An important aspect of the ICS is the space created for community members to engage in conversations sharing similar challenges, connecting with one another, and innovating solutions to the lack of broadband access in their communities. We are excited to continue having these impactful conversations virtually and to recreate a more discussion-based environment than in a typical webinar format. We are also looking forward to having new faces join us this year. Without the barrier of travel, we can now engage with more participants from different communities.
The conversations we hold at the ICS hold significant weight in the policy world. Take our conversations around the Tribal Priority Window last year as an example. At the 2019 ICS, we discussed how to best advocate for the Federal Communications Commission (FCC) to extend the Tribal Priority Window for tribes applying for spectrum. After the ICS community and other partners began advocating for this important issue, the FCC extended the window, first by 180 days, from ending in February to ending in August, then with an additional 30 day extension.
As a result of that extension, we were able to conduct outreach to nearly 220 tribal communities. Our partners in that outreach, Matthew Rantanen (Southern California Tribal Chairmen’s Association), Geoffrey Blackwell, and Irene Flannery (both from AMERIND Risk, Inc.), won the inaugural Digital Opportunity Equity Recognition (DOER) Award from FCC Commissioner Geoffrey Starks this year for their work conducting outreach to Indigenous communities around the Tribal Priority Window. The Commissioner also honored them for their work creating short- and long-term connectivity solutions for tribes.

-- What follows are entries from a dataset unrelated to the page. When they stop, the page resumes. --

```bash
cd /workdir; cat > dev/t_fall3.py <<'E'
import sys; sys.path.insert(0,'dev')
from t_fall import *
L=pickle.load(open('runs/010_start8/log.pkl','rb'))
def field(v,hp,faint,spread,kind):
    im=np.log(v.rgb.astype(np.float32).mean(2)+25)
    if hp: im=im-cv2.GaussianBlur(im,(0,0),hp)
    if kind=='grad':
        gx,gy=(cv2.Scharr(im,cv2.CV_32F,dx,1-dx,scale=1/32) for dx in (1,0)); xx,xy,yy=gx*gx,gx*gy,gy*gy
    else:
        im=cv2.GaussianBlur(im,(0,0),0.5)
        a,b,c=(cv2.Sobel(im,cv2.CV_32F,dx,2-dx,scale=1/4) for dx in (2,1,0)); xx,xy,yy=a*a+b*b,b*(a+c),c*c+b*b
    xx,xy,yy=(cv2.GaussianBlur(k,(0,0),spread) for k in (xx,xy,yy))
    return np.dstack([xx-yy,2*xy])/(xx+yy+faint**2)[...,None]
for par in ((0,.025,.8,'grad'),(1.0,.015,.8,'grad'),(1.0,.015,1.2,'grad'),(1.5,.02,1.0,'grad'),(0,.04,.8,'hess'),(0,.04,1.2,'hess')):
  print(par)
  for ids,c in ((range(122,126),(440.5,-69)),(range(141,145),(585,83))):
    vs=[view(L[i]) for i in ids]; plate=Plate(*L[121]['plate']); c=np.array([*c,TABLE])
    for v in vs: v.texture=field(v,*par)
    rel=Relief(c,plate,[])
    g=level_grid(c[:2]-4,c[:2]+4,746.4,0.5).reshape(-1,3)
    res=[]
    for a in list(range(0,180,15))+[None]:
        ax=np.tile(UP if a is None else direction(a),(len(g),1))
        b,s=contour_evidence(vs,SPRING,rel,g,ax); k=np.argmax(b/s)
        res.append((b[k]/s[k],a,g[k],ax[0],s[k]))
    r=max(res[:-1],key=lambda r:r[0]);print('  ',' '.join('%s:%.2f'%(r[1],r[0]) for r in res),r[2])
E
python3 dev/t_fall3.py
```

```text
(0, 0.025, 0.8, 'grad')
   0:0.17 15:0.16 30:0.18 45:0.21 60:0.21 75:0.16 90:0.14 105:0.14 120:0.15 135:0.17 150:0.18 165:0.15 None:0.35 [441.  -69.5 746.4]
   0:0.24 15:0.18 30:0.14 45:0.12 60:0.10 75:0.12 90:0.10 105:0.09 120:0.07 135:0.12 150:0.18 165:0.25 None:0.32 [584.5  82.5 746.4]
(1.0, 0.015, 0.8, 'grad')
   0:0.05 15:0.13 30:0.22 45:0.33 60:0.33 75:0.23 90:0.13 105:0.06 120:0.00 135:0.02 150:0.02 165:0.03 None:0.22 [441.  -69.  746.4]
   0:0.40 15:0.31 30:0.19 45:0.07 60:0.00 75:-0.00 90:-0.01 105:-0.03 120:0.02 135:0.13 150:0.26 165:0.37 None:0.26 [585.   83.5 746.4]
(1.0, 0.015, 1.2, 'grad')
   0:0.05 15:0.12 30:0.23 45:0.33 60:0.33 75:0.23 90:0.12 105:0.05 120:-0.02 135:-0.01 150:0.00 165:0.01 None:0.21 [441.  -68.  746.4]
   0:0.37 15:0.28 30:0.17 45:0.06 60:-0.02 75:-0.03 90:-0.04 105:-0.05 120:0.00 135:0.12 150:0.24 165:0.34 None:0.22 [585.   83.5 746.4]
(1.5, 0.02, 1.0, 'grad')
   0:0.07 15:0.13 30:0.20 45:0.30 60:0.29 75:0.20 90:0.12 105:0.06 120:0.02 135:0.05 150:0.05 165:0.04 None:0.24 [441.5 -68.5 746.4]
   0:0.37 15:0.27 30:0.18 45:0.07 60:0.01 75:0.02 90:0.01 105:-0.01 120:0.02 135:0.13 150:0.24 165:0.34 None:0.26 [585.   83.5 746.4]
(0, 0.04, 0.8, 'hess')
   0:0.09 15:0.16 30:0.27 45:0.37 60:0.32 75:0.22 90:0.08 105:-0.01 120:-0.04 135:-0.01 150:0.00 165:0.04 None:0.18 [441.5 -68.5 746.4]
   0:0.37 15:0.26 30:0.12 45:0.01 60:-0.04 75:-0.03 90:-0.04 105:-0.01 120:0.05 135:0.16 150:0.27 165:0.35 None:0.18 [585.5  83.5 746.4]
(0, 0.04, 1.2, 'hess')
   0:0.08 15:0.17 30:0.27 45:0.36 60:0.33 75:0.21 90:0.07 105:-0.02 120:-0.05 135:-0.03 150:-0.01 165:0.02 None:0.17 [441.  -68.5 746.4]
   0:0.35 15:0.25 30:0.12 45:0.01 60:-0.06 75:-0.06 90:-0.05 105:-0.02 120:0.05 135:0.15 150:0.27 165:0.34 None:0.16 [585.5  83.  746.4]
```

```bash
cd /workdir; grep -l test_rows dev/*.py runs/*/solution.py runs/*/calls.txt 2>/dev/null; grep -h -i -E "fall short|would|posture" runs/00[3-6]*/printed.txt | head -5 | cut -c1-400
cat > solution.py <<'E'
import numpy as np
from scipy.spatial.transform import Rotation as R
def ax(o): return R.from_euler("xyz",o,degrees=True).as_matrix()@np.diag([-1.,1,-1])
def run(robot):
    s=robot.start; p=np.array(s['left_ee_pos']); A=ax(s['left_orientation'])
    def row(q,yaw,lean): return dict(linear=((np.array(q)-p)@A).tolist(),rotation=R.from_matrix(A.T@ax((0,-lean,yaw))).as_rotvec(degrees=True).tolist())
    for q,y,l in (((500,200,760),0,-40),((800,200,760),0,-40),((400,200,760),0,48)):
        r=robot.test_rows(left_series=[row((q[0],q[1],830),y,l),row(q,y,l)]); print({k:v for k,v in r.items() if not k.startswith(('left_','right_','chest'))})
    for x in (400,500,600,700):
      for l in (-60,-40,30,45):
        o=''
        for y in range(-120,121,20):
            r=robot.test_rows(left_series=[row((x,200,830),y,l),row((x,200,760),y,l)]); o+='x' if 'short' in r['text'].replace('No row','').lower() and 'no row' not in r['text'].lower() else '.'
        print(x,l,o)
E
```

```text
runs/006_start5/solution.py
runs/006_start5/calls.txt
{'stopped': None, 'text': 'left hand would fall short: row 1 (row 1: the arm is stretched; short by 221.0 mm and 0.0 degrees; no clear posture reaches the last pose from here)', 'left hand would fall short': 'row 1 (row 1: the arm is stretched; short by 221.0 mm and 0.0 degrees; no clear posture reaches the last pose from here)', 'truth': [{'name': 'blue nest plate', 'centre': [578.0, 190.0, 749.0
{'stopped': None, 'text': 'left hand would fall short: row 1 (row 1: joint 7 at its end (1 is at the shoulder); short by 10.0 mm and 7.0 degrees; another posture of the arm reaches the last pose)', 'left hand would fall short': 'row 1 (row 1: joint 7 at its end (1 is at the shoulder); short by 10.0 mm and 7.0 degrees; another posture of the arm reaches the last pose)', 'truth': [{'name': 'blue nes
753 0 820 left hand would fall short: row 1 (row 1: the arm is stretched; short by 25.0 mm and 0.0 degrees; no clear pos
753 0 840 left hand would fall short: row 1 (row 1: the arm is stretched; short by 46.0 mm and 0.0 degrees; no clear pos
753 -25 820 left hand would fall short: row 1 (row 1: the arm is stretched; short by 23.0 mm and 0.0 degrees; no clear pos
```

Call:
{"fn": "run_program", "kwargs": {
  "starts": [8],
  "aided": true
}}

One of our favorite moments from the ICS last year was the ethernet crimping workshop with the community at Pu’uhonua o Waimanalo. Grandparents and parents sat with children learning to prepare the ethernet cable together. The generations of community members training together stood as a testament to the importance of capacity building in the community – the network is better prepared to last for years to come because everyone in the community can learn to maintain it and pass the skills along to others.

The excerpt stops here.